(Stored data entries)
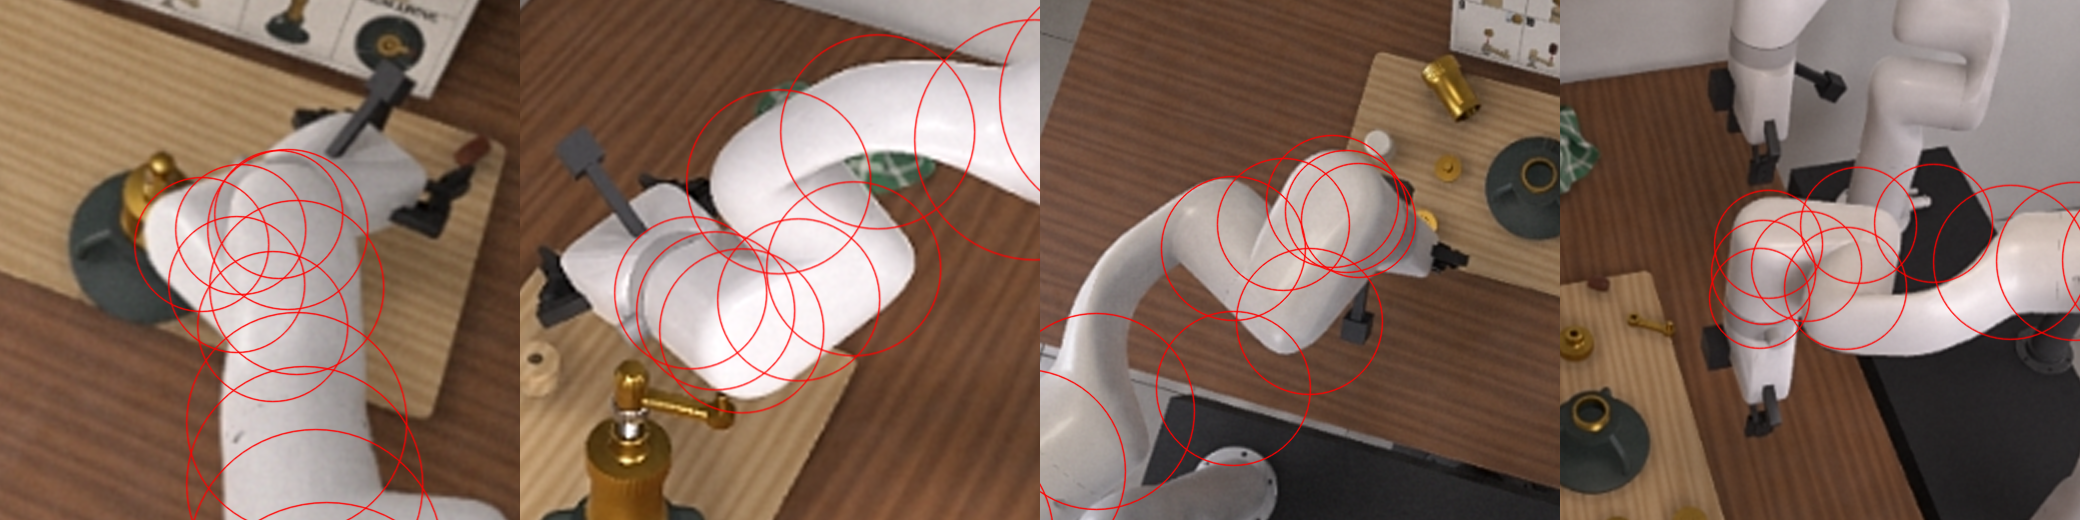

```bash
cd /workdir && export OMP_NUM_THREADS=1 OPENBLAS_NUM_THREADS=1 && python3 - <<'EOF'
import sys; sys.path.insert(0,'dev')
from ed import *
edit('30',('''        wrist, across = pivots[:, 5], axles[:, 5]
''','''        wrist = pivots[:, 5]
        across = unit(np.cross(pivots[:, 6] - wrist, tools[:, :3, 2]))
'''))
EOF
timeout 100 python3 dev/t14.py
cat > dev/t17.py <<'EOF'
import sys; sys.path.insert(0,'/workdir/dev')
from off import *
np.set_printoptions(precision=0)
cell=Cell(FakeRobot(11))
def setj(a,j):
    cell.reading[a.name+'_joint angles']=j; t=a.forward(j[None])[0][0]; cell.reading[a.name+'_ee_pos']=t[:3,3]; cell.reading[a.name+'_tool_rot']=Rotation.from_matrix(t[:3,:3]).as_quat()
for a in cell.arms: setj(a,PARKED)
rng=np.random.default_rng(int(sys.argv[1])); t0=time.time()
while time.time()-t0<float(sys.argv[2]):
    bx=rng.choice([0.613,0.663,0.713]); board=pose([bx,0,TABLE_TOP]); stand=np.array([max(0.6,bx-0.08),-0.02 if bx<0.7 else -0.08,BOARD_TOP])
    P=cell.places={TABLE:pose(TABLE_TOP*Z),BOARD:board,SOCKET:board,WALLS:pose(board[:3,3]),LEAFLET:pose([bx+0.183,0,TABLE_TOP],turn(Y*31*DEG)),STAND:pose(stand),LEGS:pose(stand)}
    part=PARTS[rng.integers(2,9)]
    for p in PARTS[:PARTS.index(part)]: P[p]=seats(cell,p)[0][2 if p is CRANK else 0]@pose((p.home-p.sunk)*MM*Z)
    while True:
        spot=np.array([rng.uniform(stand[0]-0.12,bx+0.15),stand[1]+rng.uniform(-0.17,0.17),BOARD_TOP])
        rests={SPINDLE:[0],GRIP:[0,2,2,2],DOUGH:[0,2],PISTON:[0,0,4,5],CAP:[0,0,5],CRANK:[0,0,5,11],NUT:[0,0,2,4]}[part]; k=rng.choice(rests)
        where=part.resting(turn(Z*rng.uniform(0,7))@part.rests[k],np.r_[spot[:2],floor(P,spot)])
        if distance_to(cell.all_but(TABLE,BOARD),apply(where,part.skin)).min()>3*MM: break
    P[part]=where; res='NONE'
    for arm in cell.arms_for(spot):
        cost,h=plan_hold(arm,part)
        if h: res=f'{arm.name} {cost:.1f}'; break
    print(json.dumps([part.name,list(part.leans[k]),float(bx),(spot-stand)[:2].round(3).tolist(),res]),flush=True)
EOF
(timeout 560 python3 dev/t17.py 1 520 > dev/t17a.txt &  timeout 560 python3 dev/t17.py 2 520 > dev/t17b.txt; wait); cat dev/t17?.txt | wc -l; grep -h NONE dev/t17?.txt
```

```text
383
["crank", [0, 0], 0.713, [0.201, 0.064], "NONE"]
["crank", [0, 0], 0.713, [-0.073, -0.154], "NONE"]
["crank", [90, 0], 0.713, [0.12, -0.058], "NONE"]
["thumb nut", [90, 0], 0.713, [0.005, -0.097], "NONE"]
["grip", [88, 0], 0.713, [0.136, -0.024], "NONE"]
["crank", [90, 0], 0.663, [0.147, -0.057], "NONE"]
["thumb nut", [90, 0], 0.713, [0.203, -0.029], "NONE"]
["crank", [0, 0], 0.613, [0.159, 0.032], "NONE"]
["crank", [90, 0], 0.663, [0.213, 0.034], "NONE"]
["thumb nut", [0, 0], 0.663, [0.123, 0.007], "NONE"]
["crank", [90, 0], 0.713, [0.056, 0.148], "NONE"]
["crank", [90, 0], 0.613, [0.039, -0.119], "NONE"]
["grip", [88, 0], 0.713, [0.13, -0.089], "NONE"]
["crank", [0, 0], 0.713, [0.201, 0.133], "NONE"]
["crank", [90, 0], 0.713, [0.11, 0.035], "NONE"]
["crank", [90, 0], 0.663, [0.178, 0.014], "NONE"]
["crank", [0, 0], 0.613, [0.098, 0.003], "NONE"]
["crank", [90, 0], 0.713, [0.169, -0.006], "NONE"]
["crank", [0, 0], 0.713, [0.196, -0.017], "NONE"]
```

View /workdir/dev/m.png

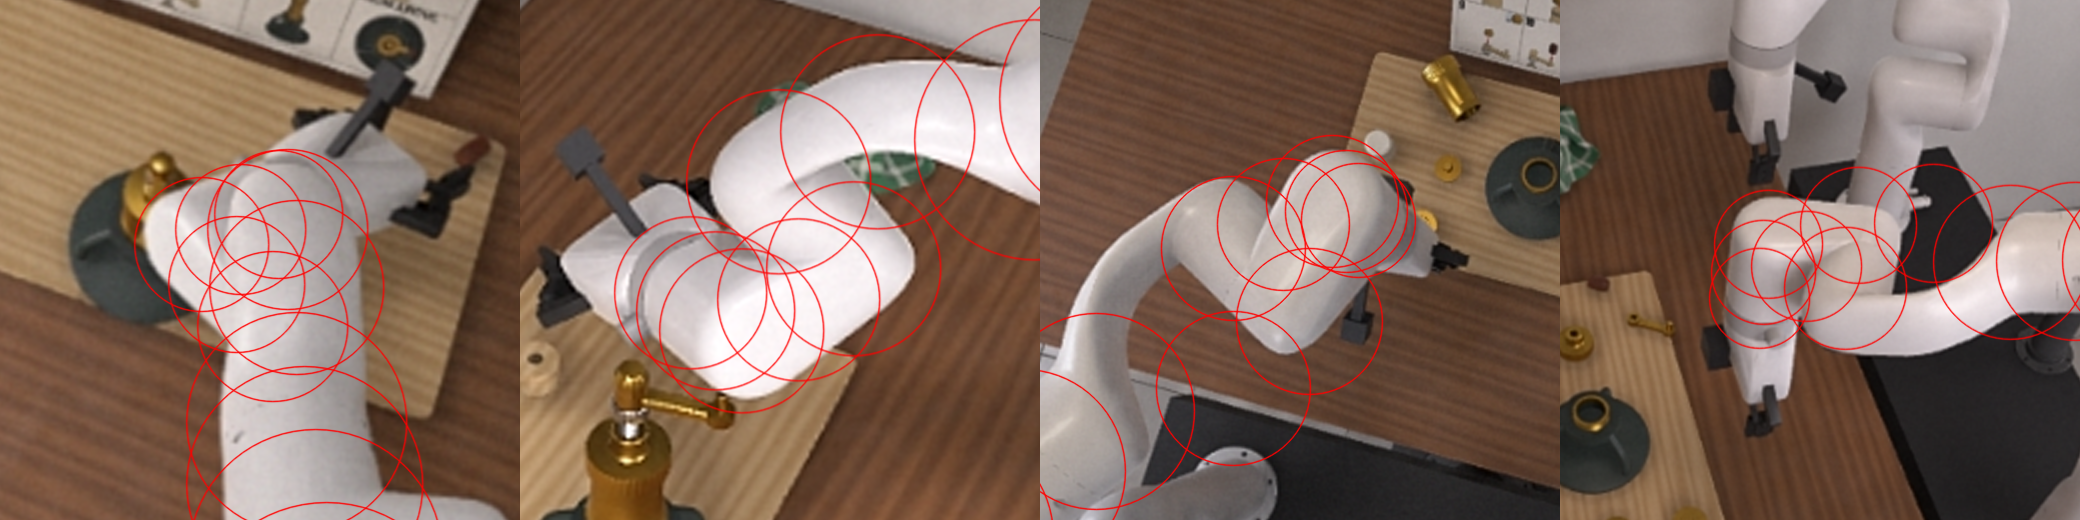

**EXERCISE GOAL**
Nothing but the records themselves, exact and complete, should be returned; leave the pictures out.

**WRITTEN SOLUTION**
```bash
cd /workdir && export OMP_NUM_THREADS=1 OPENBLAS_NUM_THREADS=1 && python3 - <<'EOF'
import sys; sys.path.insert(0,'dev')
from ed import *
edit('30',('''        wrist, across = pivots[:, 5], axles[:, 5]
''','''        wrist = pivots[:, 5]
        across = unit(np.cross(pivots[:, 6] - wrist, tools[:, :3, 2]))
'''))
EOF
timeout 100 python3 dev/t14.py
cat > dev/t17.py <<'EOF'
import sys; sys.path.insert(0,'/workdir/dev')
from off import *
np.set_printoptions(precision=0)
cell=Cell(FakeRobot(11))
def setj(a,j):
    cell.reading[a.name+'_joint angles']=j; t=a.forward(j[None])[0][0]; cell.reading[a.name+'_ee_pos']=t[:3,3]; cell.reading[a.name+'_tool_rot']=Rotation.from_matrix(t[:3,:3]).as_quat()
for a in cell.arms: setj(a,PARKED)
rng=np.random.default_rng(int(sys.argv[1])); t0=time.time()
while time.time()-t0<float(sys.argv[2]):
    bx=rng.choice([0.613,0.663,0.713]); board=pose([bx,0,TABLE_TOP]); stand=np.array([max(0.6,bx-0.08),-0.02 if bx<0.7 else -0.08,BOARD_TOP])
    P=cell.places={TABLE:pose(TABLE_TOP*Z),BOARD:board,SOCKET:board,WALLS:pose(board[:3,3]),LEAFLET:pose([bx+0.183,0,TABLE_TOP],turn(Y*31*DEG)),STAND:pose(stand),LEGS:pose(stand)}
    part=PARTS[rng.integers(2,9)]
    for p in PARTS[:PARTS.index(part)]: P[p]=seats(cell,p)[0][2 if p is CRANK else 0]@pose((p.home-p.sunk)*MM*Z)
    while True:
        spot=np.array([rng.uniform(stand[0]-0.12,bx+0.15),stand[1]+rng.uniform(-0.17,0.17),BOARD_TOP])
        rests={SPINDLE:[0],GRIP:[0,2,2,2],DOUGH:[0,2],PISTON:[0,0,4,5],CAP:[0,0,5],CRANK:[0,0,5,11],NUT:[0,0,2,4]}[part]; k=rng.choice(rests)
        where=part.resting(turn(Z*rng.uniform(0,7))@part.rests[k],np.r_[spot[:2],floor(P,spot)])
        if distance_to(cell.all_but(TABLE,BOARD),apply(where,part.skin)).min()>3*MM: break
    P[part]=where; res='NONE'
    for arm in cell.arms_for(spot):
        cost,h=plan_hold(arm,part)
        if h: res=f'{arm.name} {cost:.1f}'; break
    print(json.dumps([part.name,list(part.leans[k]),float(bx),(spot-stand)[:2].round(3).tolist(),res]),flush=True)
EOF
(timeout 560 python3 dev/t17.py 1 520 > dev/t17a.txt &  timeout 560 python3 dev/t17.py 2 520 > dev/t17b.txt; wait); cat dev/t17?.txt | wc -l; grep -h NONE dev/t17?.txt
```

```text
383
["crank", [0, 0], 0.713, [0.201, 0.064], "NONE"]
["crank", [0, 0], 0.713, [-0.073, -0.154], "NONE"]
["crank", [90, 0], 0.713, [0.12, -0.058], "NONE"]
["thumb nut", [90, 0], 0.713, [0.005, -0.097], "NONE"]
["grip", [88, 0], 0.713, [0.136, -0.024], "NONE"]
["crank", [90, 0], 0.663, [0.147, -0.057], "NONE"]
["thumb nut", [90, 0], 0.713, [0.203, -0.029], "NONE"]
["crank", [0, 0], 0.613, [0.159, 0.032], "NONE"]
["crank", [90, 0], 0.663, [0.213, 0.034], "NONE"]
["thumb nut", [0, 0], 0.663, [0.123, 0.007], "NONE"]
["crank", [90, 0], 0.713, [0.056, 0.148], "NONE"]
["crank", [90, 0], 0.613, [0.039, -0.119], "NONE"]
["grip", [88, 0], 0.713, [0.13, -0.089], "NONE"]
["crank", [0, 0], 0.713, [0.201, 0.133], "NONE"]
["crank", [90, 0], 0.713, [0.11, 0.035], "NONE"]
["crank", [90, 0], 0.663, [0.178, 0.014], "NONE"]
["crank", [0, 0], 0.613, [0.098, 0.003], "NONE"]
["crank", [90, 0], 0.713, [0.169, -0.006], "NONE"]
["crank", [0, 0], 0.713, [0.196, -0.017], "NONE"]
```

View /workdir/dev/m.png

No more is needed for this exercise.